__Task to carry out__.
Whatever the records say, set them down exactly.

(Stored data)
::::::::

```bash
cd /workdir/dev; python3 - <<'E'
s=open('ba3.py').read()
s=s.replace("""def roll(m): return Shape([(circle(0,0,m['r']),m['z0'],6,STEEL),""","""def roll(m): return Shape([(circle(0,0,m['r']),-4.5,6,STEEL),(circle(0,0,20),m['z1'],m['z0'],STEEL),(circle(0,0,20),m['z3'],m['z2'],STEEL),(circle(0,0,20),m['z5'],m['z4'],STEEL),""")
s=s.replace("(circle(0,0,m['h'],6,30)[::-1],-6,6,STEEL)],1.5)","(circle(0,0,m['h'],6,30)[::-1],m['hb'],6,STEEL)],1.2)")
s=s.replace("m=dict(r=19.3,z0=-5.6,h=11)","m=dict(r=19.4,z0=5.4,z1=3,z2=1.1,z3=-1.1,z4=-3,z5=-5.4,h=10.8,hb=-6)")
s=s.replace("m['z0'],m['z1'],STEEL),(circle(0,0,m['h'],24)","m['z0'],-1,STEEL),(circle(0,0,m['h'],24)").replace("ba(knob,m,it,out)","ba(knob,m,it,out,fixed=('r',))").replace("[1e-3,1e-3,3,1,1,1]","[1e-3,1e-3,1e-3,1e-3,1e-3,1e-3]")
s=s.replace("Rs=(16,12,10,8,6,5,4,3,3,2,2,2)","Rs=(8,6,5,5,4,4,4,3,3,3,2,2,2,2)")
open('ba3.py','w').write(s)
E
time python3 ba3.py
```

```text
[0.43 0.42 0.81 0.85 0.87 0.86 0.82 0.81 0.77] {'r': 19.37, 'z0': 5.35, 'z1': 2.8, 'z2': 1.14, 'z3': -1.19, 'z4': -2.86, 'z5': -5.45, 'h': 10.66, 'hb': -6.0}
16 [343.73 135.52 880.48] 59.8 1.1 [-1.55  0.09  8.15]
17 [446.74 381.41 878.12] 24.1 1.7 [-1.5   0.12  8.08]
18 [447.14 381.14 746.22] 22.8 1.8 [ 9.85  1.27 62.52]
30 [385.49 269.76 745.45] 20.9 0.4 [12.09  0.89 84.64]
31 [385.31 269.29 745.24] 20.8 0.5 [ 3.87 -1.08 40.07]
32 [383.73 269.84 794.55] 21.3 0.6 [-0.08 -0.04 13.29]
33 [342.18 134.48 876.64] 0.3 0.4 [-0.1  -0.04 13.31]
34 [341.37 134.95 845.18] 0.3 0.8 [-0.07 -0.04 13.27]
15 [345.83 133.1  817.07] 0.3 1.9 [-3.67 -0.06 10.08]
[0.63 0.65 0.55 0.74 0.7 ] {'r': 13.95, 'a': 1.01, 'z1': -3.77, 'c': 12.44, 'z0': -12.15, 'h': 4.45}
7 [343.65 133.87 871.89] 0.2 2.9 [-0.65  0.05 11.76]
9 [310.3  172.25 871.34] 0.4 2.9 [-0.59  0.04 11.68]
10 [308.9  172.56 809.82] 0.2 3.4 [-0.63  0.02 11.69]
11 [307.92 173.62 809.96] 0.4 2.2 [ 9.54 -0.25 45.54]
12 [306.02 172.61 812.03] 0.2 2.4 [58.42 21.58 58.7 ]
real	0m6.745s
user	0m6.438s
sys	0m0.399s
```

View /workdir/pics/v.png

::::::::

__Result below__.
```bash
cd /workdir/dev; python3 - <<'E'
s=open('ba3.py').read()
s=s.replace("""def roll(m): return Shape([(circle(0,0,m['r']),m['z0'],6,STEEL),""","""def roll(m): return Shape([(circle(0,0,m['r']),-4.5,6,STEEL),(circle(0,0,20),m['z1'],m['z0'],STEEL),(circle(0,0,20),m['z3'],m['z2'],STEEL),(circle(0,0,20),m['z5'],m['z4'],STEEL),""")
s=s.replace("(circle(0,0,m['h'],6,30)[::-1],-6,6,STEEL)],1.5)","(circle(0,0,m['h'],6,30)[::-1],m['hb'],6,STEEL)],1.2)")
s=s.replace("m=dict(r=19.3,z0=-5.6,h=11)","m=dict(r=19.4,z0=5.4,z1=3,z2=1.1,z3=-1.1,z4=-3,z5=-5.4,h=10.8,hb=-6)")
s=s.replace("m['z0'],m['z1'],STEEL),(circle(0,0,m['h'],24)","m['z0'],-1,STEEL),(circle(0,0,m['h'],24)").replace("ba(knob,m,it,out)","ba(knob,m,it,out,fixed=('r',))").replace("[1e-3,1e-3,3,1,1,1]","[1e-3,1e-3,1e-3,1e-3,1e-3,1e-3]")
s=s.replace("Rs=(16,12,10,8,6,5,4,3,3,2,2,2)","Rs=(8,6,5,5,4,4,4,3,3,3,2,2,2,2)")
open('ba3.py','w').write(s)
E
time python3 ba3.py
```

```text
[0.43 0.42 0.81 0.85 0.87 0.86 0.82 0.81 0.77] {'r': 19.37, 'z0': 5.35, 'z1': 2.8, 'z2': 1.14, 'z3': -1.19, 'z4': -2.86, 'z5': -5.45, 'h': 10.66, 'hb': -6.0}
16 [343.73 135.52 880.48] 59.8 1.1 [-1.55  0.09  8.15]
17 [446.74 381.41 878.12] 24.1 1.7 [-1.5   0.12  8.08]
18 [447.14 381.14 746.22] 22.8 1.8 [ 9.85  1.27 62.52]
30 [385.49 269.76 745.45] 20.9 0.4 [12.09  0.89 84.64]
31 [385.31 269.29 745.24] 20.8 0.5 [ 3.87 -1.08 40.07]
32 [383.73 269.84 794.55] 21.3 0.6 [-0.08 -0.04 13.29]
33 [342.18 134.48 876.64] 0.3 0.4 [-0.1  -0.04 13.31]
34 [341.37 134.95 845.18] 0.3 0.8 [-0.07 -0.04 13.27]
15 [345.83 133.1  817.07] 0.3 1.9 [-3.67 -0.06 10.08]
[0.63 0.65 0.55 0.74 0.7 ] {'r': 13.95, 'a': 1.01, 'z1': -3.77, 'c': 12.44, 'z0': -12.15, 'h': 4.45}
7 [343.65 133.87 871.89] 0.2 2.9 [-0.65  0.05 11.76]
9 [310.3  172.25 871.34] 0.4 2.9 [-0.59  0.04 11.68]
10 [308.9  172.56 809.82] 0.2 3.4 [-0.63  0.02 11.69]
11 [307.92 173.62 809.96] 0.4 2.2 [ 9.54 -0.25 45.54]
12 [306.02 172.61 812.03] 0.2 2.4 [58.42 21.58 58.7 ]
real	0m6.745s
user	0m6.438s
sys	0m0.399s
```

View /workdir/pics/v.png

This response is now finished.